A few years ago, we experienced the first African American president. Cue Isaac Newton's
Third Law of Motion: for every action, there is an equal and opposite reaction. The backlash has meant a re-emergence of the Ku Klux Klan, of white supremacists, a renewed commitment to Confederate symbols. But this Third Reconstruction is also a story of Black Lives Matter, Take a Knee, and a searing exposé of mass incarceration.

What is happening in our nation is painful and perilous, charged and contested. But the point is, if William Barber is right—I believe he is—if this southern black Christian minister is right, then
something good is being born. America’s future is being born. The Third Reconstruction is giving birth, right here, right now, to a new day. Justice will not be denied.

Remember the Apostle Paul’s triad: Faith. Hope. Love. These three.

First: Have FAITH, Christian, because God is in charge. Have faith that while “the arc of the moral universe is long, it nevertheless bends toward justice.” Have faith. Do not give up. You have no right to give up, Christian. Despair is not an option, Christian.

Second: HOPE: Never give up hope. To give up on Hope is to give up on God. It is also to give up on each other. Not an option, Christian. Go ahead and give up the atonement or give up the Second Coming of Christ, but you can’t give up on Hope. Not an option. To give up on hope is to give up on justice. Only those with amnesia would give up now….only those who do not recall how painful were the gains of the First and Second Reconstruction … who do not recall the lynchings, the firehoses, the dogs, the beatings, the arrests (without representation)…only those who refuse to remember how easy it was, and is, for the sturdy structures of white power to discard black lives, to grind them up and spew them out. To give up on hope is to profess an unforgivable ignorance for how hard fought is racial justice. This church is too educated for that, too well informed to profess such ignorance. Do not give up on hope. The painful birth pangs are bringing something new. Let the past be prologue.

And, LOVE: at the end of the day, that’s what all this is about. Love. Love, love of neighbor.
Love of enemy. Love of each other. Love of the hues of skin in which our God has wrapped us. Even love of the fearful. Love of the bigot. Which, at day’s end, was Dr. King’s most astonishing triumph of his many astonishing triumphs: love of enemy. Love of the bigot.

Faith. Hope. Love. These three.

The Rev William Barber has surely hit on something. At least a part of what he has hit on is the magic and the beauty, the symmetry of three, the idea and congruence of triad, of trinity.
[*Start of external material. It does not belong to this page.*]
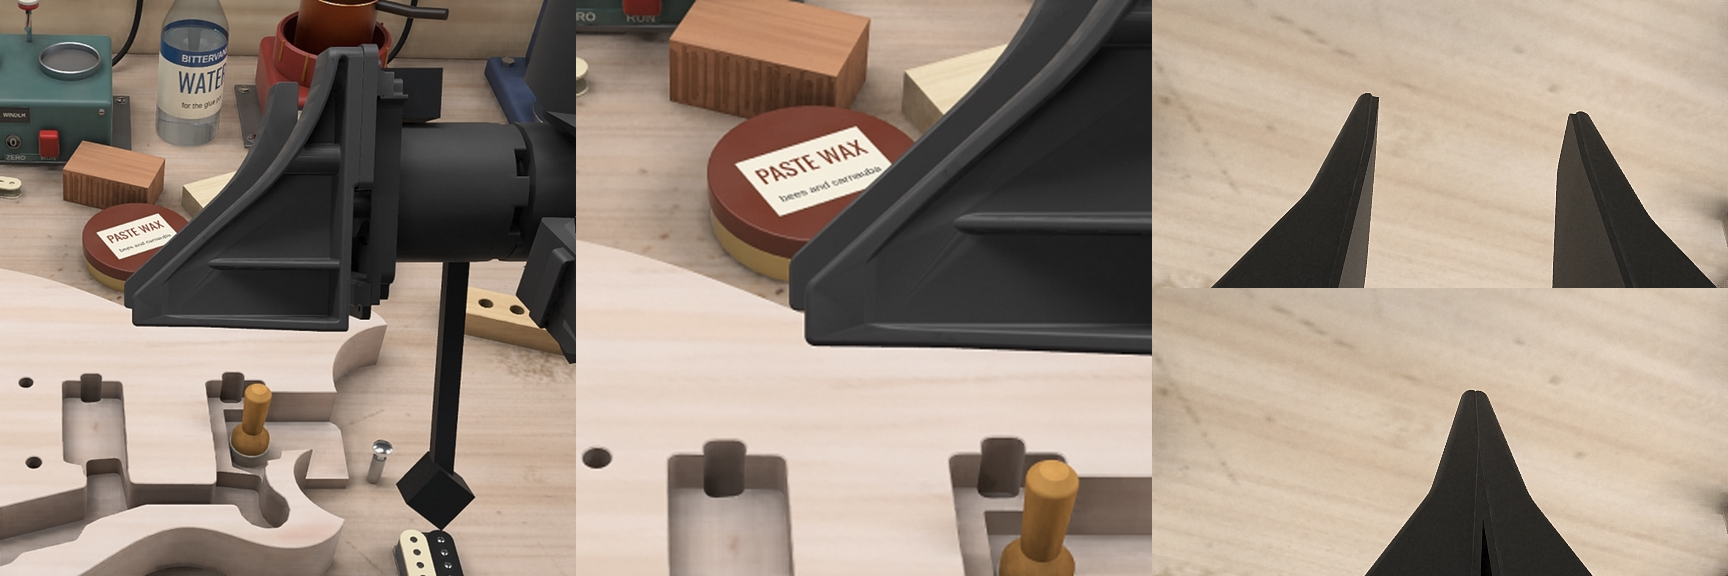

Maybe this time, at the Third Reconstruction … maybe, if we have faith enough, if we hope for it hard enough, if we love one another enough, maybe Third time’s the charm.

__________________
I Corinthians 13. 1-7, 13 If I speak in the tongues of mortals and of angels, but do not have love, I am a noisy gong or a clanging cymbal. And if I have prophetic powers, and understand all mysteries and all knowledge, and if I have all faith, so as to remove mountains, but do not have love, I am nothing. If I give away all my possessions, and if I hand over my body so that I may boast, but do not have love, I gain nothing. Love is patient; love is kind; love is not envious or boastful or arrogant or rude. It does not insist on its own way; it is not irritable or resentful; it does not rejoice in wrongdoing, but rejoices in the truth. It bears all things, believes all things, hopes all things, endures all things. And now faith, hope, and love abide, these three; and the greatest of these is love.